『リクルートの すごい構”創”力』レビュー 26冊目:ビジネスNo.19
『リクルートのすごい構"想"力』
著:杉田浩章
こんにちは、masamariです。
今回は、杉田浩章さんの『リクルートのすごい構"想"力』をご紹介します。
◾️なぜ新規事業はうまくいかないのか
企業を悩ます「5つの症状」
①PDSサイクルの「P」に時間をかけすぎる
計画を練って、失敗のリスクを下げることも大切だが、成功には「数」と「スピード」が不可欠な新規事業においては、時間をかけ過ぎるのは弊害が大きい。
上手くいくかどうかはやってみないとわからないため、出来るだけ多くの種を巻くためにも、一刻も早く市場に出す必要がある。
PDSとは、P=計画(Plan)、D=実行(Do)、S=検証(See)のことです。
計画を練るのに時間をかけ過ぎると、スピードと数を犠牲にしてしまうため、失敗に繋がってしまいます。
②計画が変えられない
計画に時間をかけすぎると、最初に立てた計画を修正することなく、むやみに進め続けてしまうことももう一つの弊害です。
その結果、成功確率の高いより良い事業を作るよりも、計画を当初の計画通りに進めることを優先してしまいます。
また、少しの失敗等が発生しても、「これだけの人とお金と時間を掛けたから」と考えてしまい、途中では辞められなくなってしまうのです。
新規事業を進める上で、計画を柔軟に軌道修正できないことは、致命的になることがあります。
③時間をかけて計画を立てる割に、ツメが甘い
多くの企業は、どんな条件をクリアしたら次の段階に進むのか、明確に定義しないままで何となくで走り出しています。
そのため、赤字の額が大きくなったり、後から参入してきた競合他社に大きくシェアを奪われたりするなど、傷が深くならないと撤退の決断をすることが出来なくなってしまいます。
新規事業のアイデアは、まずビジネスプランに落とし込んで、そこからテストマーケティングなどの段階を経て事業化し、徐々に拡大していくのが定石なのですが、計画段階では「成功確率が高く見える計画を作ること」に時間をかけるため、ビジネスプランが全体的に甘いことが多いのです。
④当事者も、経営陣も本気でない
時間をかけて、「成功確率が高く見える計画作り」をしてしまう理由には、経営陣の本気度の低さがあります。
新規事業に不可欠な「数」も「スピード」も、結局経営陣の姿勢が足を引っ張ってしまうことになるのです。
また、新規事業を作ることを、「ギャンブル」のように捉えている経営陣があまりにも多い。
「クリエイティブな天才」が画期的な事業を考案して、勢いに乗って成長する「偶然」が重ならないと、新規事業などどうせ生まれないと、心のどこかで考えています。

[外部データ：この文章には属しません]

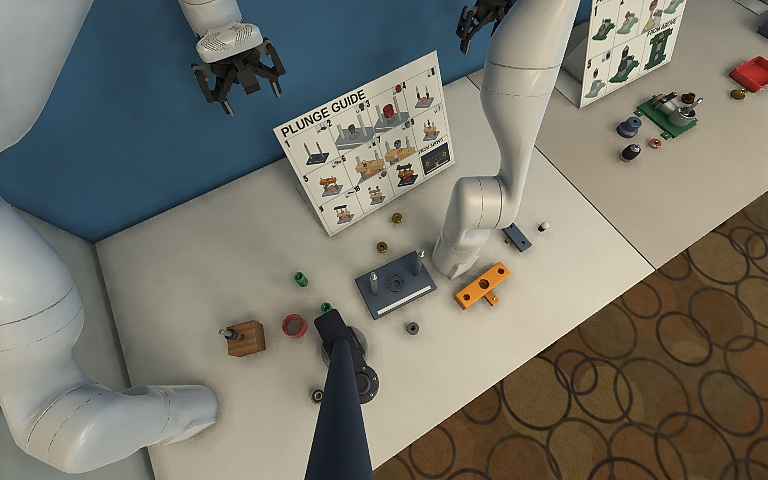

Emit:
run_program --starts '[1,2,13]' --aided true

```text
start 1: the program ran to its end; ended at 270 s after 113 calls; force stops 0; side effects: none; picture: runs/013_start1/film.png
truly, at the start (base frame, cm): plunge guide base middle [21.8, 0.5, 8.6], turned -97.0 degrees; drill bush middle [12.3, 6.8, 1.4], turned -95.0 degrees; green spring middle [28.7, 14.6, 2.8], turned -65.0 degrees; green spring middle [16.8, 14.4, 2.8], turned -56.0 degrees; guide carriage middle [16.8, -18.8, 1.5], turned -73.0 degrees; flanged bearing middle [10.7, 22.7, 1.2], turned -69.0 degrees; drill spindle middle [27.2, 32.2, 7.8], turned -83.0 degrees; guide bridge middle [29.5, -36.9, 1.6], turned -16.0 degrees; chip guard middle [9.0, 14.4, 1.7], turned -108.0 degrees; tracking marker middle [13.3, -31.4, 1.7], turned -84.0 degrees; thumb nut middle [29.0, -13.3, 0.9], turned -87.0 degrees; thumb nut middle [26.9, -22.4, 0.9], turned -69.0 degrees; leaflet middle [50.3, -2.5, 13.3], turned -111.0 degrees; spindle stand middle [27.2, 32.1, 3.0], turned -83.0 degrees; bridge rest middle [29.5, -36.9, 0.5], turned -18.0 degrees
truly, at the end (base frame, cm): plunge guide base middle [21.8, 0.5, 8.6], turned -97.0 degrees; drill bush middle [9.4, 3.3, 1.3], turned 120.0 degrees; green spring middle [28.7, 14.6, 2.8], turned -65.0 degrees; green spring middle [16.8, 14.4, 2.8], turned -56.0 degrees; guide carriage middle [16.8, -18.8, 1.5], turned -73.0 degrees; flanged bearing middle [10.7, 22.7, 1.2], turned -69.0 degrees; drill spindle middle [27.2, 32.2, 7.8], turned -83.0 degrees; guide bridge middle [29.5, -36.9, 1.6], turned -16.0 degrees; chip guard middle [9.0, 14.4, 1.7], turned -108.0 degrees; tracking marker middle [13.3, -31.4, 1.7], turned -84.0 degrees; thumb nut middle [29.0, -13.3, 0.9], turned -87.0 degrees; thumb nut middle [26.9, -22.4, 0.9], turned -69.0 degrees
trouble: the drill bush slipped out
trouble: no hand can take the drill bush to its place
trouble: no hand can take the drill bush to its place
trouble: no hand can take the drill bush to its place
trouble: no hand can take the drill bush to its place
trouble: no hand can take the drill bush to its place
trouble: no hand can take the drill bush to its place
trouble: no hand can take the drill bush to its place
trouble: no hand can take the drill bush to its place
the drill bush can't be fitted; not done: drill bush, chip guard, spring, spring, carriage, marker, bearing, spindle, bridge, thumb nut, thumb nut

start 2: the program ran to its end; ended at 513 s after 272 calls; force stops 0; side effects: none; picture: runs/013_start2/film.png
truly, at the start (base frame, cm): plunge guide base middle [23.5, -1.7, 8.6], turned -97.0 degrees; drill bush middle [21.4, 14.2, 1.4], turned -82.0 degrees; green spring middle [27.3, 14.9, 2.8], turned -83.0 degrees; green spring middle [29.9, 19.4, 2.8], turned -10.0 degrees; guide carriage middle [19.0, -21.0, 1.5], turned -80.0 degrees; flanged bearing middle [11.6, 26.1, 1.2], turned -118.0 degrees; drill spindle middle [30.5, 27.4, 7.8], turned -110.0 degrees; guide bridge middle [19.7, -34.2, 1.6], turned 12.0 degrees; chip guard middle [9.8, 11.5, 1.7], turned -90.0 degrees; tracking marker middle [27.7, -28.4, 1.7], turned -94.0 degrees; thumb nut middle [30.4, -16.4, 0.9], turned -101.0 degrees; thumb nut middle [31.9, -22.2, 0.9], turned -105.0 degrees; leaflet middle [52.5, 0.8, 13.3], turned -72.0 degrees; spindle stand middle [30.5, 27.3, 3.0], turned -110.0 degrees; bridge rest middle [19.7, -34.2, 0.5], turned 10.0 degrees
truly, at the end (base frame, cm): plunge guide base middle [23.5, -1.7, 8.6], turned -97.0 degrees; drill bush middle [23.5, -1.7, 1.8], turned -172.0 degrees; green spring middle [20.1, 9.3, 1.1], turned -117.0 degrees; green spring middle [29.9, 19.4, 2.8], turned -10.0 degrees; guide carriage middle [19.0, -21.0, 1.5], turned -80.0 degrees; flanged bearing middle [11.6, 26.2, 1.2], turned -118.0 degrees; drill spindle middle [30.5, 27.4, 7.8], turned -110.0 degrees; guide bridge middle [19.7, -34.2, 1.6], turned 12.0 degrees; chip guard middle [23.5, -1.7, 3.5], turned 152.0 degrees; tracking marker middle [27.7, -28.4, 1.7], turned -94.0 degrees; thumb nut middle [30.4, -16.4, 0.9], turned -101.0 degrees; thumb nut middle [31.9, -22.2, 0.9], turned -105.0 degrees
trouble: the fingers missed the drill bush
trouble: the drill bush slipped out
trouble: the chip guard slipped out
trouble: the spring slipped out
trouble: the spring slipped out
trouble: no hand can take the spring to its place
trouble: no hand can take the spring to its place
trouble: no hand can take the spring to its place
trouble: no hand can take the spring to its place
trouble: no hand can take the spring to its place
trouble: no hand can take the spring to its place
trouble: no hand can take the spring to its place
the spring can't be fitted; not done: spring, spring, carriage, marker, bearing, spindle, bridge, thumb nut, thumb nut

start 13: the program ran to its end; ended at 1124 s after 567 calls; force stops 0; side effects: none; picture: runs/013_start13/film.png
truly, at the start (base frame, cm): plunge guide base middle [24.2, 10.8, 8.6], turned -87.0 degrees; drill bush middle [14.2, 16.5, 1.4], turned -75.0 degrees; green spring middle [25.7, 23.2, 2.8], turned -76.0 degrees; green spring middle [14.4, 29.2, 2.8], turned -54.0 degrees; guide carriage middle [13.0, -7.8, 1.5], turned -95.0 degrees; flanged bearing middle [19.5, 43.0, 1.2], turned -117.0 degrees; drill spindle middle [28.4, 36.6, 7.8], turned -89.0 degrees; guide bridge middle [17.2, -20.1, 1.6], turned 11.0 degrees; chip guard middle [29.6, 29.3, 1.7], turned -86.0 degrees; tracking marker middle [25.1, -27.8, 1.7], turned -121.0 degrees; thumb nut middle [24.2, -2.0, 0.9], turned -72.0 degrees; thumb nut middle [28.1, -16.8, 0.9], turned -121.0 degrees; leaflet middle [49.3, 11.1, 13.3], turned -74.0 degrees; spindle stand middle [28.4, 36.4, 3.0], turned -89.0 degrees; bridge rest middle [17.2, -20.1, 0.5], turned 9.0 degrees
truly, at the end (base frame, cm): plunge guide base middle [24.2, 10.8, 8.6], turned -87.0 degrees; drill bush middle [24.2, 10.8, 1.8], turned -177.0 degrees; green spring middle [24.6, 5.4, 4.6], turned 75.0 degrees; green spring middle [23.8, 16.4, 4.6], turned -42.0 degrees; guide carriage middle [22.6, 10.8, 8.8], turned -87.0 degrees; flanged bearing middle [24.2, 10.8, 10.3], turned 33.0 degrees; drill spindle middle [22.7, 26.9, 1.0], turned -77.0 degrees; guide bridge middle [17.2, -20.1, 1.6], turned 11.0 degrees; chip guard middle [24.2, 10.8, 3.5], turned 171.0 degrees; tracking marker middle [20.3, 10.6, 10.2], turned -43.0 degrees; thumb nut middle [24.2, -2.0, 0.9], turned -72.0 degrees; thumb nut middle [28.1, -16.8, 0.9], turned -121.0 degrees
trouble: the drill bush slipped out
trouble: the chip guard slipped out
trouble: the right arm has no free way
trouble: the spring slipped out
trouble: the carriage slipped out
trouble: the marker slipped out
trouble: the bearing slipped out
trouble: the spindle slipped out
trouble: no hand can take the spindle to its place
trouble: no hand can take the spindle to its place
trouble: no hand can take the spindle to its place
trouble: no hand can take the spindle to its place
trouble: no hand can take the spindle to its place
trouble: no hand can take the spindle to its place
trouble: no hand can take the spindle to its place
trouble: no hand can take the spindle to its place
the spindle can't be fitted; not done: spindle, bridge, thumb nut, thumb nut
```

こうした経営陣の姿勢が、新規事業に関わる社員の評価にそのまま反映され、社員にとっても評価されないのであれば、本気になれるはずがありません。
⑤うまくいかなかったとき、撤退の決断ができない
うまくいっていない時でも、それまで投資したことを考えてしまい、撤退して「損切り」する勇気が出ないことが多い。
また、新規事業責任者の事業への思い入れが強ければ強いほど、撤退することは辛く、「もう少し頑張れば…」と考えてしまい、なかなか諦められなくなるのです。
◾️おわりに
本書は新規事業を成功させるための方法が書かれていますが、新規事業に限らず、社内のプロジェクトや自分自身の活動にも活かせるのではないでしょうか?
私自身も、計画を立てることや下調べに時間をかけ過ぎてしまうところがあるので、この本に書かれているように、「数」と「スピード」を意識しようと思います。